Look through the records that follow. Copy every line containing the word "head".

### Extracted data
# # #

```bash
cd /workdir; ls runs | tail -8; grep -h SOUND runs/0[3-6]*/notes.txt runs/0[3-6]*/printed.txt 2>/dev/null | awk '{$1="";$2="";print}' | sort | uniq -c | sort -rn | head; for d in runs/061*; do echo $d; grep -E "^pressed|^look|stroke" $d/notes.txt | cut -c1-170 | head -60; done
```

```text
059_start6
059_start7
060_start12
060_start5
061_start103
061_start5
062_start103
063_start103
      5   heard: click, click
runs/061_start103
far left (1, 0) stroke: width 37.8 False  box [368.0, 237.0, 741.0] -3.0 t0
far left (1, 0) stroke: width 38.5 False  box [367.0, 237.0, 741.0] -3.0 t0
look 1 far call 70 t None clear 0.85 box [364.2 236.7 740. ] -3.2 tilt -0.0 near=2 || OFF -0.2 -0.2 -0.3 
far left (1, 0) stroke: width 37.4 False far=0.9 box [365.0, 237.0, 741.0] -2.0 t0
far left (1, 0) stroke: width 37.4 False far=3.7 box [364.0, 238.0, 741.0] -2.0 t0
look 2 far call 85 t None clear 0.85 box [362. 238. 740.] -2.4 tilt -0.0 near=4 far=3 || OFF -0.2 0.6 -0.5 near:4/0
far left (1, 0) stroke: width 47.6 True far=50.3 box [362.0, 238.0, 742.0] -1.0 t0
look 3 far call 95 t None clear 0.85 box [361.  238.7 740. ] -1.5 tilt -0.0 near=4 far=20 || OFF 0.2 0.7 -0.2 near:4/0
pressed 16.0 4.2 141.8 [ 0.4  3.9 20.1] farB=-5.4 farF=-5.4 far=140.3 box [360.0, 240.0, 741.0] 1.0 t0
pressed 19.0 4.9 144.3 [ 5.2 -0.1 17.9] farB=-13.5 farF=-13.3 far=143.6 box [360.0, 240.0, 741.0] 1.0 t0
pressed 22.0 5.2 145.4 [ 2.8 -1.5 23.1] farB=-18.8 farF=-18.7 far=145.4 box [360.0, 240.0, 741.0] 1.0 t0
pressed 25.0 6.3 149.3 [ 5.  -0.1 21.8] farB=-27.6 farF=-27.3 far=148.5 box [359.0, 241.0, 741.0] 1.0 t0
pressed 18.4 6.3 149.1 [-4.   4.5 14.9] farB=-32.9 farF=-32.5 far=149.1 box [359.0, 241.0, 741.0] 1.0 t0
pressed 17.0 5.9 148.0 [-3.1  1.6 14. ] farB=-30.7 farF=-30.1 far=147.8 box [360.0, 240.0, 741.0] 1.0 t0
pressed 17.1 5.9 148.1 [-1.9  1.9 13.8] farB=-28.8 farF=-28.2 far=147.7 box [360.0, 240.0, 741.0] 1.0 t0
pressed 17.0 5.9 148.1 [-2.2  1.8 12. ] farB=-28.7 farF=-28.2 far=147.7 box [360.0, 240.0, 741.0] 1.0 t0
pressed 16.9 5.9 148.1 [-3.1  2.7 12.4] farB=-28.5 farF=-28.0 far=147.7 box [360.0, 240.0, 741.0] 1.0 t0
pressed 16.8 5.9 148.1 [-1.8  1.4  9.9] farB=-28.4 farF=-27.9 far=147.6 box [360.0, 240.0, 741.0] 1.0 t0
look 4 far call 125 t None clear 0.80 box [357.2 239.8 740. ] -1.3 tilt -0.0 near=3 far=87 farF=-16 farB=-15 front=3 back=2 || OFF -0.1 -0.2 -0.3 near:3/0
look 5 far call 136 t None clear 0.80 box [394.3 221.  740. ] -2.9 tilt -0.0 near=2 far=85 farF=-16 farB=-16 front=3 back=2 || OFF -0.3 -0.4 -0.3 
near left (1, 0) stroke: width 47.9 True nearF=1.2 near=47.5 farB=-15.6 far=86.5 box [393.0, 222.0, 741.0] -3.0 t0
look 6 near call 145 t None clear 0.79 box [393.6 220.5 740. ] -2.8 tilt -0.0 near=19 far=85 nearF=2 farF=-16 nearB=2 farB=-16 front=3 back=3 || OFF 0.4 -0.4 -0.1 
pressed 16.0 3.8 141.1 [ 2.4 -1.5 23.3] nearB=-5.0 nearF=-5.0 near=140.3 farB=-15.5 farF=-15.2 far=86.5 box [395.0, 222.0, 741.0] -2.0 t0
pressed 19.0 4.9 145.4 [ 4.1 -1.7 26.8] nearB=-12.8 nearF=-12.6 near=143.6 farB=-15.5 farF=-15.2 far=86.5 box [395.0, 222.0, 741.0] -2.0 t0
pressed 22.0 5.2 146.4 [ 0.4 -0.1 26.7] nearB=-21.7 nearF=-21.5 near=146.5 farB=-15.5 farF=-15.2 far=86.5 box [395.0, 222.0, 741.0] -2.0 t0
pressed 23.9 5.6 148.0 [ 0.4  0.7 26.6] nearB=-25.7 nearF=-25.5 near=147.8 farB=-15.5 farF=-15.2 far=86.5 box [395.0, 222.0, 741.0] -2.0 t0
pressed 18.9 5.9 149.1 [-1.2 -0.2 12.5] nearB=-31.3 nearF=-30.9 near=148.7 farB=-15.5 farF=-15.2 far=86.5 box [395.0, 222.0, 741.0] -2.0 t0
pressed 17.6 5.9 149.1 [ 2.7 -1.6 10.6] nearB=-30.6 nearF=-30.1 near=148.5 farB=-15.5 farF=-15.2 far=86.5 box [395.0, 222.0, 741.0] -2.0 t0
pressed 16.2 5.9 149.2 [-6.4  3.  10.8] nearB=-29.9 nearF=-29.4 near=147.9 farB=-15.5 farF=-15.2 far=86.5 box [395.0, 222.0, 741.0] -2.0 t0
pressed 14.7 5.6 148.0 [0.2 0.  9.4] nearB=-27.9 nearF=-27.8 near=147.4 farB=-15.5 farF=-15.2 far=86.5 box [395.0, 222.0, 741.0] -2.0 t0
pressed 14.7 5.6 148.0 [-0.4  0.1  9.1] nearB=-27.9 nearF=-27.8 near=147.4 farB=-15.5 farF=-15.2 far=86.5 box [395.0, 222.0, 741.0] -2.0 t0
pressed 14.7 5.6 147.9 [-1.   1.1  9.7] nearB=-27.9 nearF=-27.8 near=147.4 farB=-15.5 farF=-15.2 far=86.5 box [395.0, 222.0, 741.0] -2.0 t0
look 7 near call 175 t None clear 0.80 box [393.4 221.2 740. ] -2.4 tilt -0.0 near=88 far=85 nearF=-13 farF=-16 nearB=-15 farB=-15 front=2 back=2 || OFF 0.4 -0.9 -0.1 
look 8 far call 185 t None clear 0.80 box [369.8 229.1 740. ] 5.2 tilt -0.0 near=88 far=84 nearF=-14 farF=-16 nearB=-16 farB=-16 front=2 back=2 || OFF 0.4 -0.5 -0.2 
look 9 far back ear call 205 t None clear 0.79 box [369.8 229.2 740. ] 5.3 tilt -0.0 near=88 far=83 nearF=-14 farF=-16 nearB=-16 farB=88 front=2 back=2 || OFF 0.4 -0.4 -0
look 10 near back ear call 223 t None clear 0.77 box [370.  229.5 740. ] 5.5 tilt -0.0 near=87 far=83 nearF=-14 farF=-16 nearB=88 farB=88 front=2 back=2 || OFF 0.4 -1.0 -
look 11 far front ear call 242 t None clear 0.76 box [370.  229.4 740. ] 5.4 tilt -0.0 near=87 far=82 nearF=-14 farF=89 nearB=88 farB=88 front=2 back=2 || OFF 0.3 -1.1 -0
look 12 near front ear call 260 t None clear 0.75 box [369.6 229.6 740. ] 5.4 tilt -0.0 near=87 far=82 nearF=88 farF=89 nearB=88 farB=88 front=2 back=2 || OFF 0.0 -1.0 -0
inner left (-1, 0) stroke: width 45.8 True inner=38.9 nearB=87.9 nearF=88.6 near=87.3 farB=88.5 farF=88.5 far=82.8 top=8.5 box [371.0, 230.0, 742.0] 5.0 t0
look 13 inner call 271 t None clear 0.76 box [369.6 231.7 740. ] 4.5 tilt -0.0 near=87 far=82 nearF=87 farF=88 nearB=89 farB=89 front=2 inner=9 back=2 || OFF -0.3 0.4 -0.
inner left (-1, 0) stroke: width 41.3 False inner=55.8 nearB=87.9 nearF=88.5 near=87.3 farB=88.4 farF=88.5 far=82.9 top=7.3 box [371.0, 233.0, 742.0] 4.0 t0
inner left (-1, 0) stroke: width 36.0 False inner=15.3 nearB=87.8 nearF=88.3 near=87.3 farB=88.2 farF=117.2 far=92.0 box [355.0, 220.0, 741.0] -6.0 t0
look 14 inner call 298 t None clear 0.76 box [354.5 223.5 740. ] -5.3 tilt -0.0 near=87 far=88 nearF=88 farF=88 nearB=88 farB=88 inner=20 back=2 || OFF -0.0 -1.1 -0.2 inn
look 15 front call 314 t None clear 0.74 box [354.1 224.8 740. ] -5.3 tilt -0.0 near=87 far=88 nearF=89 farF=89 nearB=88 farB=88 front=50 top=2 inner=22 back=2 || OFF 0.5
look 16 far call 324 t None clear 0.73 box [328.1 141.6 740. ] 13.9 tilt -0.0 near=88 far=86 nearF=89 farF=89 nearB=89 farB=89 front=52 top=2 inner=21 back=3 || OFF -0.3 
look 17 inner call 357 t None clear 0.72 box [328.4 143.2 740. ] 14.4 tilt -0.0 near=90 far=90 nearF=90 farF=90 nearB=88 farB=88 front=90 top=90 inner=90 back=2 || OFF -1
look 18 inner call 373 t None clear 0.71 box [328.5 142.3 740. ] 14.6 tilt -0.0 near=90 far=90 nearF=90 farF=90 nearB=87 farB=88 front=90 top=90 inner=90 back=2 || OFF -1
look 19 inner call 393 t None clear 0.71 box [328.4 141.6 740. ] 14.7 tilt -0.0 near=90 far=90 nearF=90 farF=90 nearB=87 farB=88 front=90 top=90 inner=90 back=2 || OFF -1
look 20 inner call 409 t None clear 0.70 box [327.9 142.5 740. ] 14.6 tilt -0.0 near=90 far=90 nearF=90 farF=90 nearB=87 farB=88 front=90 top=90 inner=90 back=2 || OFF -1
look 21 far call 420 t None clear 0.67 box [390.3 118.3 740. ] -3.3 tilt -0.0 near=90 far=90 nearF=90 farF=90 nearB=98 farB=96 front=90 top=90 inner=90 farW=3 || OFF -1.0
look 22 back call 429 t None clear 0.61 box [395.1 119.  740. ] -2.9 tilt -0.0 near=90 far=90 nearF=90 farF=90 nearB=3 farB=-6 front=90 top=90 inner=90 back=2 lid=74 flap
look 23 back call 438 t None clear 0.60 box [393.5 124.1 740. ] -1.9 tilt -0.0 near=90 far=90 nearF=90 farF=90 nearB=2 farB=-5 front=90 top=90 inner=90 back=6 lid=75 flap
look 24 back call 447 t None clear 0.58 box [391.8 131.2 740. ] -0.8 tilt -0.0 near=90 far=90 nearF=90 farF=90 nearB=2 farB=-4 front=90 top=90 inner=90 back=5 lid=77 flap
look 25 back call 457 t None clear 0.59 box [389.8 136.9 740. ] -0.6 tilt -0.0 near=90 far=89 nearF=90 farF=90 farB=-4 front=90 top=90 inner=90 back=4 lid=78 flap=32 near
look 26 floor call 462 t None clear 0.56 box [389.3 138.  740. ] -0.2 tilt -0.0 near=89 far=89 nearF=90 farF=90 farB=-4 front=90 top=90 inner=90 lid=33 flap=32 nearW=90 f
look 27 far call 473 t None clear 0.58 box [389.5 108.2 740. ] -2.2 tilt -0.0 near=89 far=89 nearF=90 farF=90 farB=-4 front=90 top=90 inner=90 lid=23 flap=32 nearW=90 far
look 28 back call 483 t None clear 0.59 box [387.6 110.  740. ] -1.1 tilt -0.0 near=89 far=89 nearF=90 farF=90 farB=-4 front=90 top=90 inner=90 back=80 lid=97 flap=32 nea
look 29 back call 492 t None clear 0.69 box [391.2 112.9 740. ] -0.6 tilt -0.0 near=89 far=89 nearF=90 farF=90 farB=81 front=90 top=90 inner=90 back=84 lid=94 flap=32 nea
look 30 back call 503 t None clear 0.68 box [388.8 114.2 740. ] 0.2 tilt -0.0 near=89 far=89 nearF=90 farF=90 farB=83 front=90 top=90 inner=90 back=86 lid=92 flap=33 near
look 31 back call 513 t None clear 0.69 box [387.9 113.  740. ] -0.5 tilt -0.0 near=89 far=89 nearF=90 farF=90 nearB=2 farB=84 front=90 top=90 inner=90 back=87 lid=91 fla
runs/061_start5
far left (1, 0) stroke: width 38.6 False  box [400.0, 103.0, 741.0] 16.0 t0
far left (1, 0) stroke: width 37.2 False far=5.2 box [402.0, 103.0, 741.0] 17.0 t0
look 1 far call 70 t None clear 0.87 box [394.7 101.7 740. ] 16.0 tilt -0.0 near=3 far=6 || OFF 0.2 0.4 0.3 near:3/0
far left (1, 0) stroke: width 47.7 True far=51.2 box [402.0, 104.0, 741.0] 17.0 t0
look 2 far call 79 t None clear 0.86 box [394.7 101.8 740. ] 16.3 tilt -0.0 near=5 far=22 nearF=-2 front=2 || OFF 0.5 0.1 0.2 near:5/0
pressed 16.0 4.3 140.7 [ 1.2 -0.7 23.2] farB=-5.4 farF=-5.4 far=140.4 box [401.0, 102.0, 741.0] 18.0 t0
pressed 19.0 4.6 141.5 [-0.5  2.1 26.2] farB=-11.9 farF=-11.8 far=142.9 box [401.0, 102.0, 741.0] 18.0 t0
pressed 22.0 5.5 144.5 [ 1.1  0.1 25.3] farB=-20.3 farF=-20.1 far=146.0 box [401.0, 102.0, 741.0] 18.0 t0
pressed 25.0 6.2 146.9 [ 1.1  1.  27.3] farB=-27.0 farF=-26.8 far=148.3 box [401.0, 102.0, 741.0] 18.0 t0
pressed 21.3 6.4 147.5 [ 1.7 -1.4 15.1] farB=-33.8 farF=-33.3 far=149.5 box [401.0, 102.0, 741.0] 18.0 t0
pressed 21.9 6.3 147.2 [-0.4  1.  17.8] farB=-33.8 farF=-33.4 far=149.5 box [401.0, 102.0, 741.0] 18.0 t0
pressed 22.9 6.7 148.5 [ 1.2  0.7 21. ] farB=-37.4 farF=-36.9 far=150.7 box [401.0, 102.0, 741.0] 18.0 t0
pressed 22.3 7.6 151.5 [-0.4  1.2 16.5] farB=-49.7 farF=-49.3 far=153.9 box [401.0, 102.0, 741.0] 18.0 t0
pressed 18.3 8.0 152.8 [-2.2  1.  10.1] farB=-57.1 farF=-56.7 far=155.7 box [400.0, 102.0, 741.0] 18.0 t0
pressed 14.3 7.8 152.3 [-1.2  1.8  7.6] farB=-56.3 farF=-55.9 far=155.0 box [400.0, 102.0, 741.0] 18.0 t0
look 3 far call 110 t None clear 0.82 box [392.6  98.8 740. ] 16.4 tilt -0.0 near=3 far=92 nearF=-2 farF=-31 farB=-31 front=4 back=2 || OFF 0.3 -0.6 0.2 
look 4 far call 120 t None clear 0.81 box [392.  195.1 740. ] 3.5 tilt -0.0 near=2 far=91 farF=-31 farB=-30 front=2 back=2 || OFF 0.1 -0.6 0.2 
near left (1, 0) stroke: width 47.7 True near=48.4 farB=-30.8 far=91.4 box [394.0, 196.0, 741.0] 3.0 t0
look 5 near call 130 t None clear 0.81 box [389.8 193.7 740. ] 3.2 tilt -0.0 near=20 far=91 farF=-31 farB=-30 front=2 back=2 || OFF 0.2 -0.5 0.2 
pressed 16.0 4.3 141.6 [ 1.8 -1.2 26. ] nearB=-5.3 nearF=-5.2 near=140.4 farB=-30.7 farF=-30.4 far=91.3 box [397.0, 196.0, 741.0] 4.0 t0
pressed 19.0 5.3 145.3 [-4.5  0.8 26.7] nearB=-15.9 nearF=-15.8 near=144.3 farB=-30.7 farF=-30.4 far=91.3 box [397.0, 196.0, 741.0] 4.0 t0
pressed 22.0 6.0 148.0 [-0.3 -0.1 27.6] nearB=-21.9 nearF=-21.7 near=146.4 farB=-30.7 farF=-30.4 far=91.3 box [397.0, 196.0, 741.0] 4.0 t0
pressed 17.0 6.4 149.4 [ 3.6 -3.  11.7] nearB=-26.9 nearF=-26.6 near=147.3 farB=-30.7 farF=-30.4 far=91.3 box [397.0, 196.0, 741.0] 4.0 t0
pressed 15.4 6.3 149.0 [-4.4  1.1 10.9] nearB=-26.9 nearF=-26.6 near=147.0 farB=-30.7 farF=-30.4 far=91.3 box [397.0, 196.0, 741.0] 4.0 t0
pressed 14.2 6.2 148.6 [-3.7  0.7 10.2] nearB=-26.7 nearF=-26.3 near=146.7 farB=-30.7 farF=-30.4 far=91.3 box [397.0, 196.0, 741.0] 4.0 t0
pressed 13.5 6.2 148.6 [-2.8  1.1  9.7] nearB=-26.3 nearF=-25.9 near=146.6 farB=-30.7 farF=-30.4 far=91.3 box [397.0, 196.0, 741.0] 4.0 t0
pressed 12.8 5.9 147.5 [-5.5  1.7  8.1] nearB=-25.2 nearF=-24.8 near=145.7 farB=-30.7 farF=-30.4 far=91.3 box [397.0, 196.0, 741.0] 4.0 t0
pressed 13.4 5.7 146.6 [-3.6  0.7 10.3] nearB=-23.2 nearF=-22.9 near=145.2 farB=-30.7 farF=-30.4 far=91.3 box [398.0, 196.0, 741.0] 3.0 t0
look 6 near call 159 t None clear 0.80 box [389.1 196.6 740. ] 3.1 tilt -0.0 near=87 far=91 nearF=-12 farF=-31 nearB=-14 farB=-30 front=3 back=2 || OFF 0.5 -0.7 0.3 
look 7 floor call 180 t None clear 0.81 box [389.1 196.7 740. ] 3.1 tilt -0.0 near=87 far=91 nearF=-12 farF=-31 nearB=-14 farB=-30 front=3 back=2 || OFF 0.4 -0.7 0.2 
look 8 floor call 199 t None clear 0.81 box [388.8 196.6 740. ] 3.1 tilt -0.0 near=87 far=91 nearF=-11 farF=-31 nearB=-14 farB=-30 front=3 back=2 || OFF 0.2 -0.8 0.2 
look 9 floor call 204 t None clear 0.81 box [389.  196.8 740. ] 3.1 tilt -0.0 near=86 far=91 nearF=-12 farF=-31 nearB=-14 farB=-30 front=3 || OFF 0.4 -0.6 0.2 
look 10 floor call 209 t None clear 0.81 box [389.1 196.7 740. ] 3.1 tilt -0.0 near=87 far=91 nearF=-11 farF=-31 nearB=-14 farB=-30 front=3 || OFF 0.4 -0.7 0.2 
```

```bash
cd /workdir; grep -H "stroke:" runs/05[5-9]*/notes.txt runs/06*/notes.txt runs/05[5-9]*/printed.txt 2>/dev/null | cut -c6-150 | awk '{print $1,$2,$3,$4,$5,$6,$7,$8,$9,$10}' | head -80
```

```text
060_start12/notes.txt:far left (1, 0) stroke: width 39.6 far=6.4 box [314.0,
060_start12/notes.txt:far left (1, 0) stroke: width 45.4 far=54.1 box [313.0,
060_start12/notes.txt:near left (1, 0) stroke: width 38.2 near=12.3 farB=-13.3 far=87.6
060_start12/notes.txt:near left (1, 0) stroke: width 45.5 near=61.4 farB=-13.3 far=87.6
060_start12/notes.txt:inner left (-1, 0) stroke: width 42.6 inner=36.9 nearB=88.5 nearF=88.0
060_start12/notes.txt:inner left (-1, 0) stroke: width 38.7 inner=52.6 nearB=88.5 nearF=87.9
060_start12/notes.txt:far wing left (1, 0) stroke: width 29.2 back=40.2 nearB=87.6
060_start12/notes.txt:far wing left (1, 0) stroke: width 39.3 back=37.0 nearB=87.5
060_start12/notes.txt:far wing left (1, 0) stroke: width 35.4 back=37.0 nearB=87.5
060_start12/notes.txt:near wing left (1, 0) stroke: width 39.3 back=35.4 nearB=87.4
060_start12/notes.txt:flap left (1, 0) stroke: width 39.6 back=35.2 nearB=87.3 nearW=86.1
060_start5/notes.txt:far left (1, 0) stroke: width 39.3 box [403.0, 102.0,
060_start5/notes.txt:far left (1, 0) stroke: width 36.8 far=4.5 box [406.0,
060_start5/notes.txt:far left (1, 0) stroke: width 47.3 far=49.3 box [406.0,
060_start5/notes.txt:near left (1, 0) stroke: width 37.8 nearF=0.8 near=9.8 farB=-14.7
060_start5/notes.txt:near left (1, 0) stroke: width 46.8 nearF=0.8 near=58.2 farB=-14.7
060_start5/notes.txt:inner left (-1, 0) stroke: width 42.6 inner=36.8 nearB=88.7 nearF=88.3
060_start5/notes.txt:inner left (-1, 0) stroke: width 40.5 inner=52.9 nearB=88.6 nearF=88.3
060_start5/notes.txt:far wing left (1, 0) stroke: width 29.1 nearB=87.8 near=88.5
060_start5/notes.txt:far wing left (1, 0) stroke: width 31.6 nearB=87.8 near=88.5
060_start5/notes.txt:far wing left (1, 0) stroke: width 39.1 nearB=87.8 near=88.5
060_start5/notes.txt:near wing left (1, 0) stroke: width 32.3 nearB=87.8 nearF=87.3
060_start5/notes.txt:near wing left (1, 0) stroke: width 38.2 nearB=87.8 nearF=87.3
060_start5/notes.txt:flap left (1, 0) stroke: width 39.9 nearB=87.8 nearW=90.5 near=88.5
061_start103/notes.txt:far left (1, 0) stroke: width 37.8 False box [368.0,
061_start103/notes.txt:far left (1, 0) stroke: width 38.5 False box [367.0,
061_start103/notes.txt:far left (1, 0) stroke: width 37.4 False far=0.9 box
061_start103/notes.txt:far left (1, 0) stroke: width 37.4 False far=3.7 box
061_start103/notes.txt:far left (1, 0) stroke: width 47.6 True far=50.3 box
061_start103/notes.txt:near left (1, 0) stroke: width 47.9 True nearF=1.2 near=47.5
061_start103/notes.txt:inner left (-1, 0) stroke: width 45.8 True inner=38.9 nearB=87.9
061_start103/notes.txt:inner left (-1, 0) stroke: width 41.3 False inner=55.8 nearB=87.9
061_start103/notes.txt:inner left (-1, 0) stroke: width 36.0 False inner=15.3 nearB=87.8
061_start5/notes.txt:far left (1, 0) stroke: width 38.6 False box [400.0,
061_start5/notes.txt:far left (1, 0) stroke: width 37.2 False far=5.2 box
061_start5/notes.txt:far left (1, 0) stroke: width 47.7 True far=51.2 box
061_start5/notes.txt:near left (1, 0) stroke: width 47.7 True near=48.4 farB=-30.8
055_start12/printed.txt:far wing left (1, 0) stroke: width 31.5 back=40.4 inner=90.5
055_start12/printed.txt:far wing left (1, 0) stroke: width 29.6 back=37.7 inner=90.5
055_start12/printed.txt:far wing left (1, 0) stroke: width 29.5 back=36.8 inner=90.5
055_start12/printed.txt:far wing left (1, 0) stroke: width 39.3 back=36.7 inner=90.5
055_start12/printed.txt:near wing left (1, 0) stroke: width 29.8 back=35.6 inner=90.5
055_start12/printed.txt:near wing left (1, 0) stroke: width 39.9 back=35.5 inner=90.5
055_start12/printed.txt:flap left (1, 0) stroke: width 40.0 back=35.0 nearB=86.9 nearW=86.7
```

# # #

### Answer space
cd /workdir; ls runs | tail -8; grep -h SOUND runs/0[3-6]*/notes.txt runs/0[3-6]*/printed.txt 2>/dev/null | awk '{$1="";$2="";print}' | sort | uniq -c | sort -rn | head; for d in runs/061*; do echo $d; grep -E "^pressed|^look|stroke" $d/notes.txt | cut -c1-170 | head -60; done
cd /workdir; grep -H "stroke:" runs/05[5-9]*/notes.txt runs/06*/notes.txt runs/05[5-9]*/printed.txt 2>/dev/null | cut -c6-150 | awk '{print $1,$2,$3,$4,$5,$6,$7,$8,$9,$10}' | head -80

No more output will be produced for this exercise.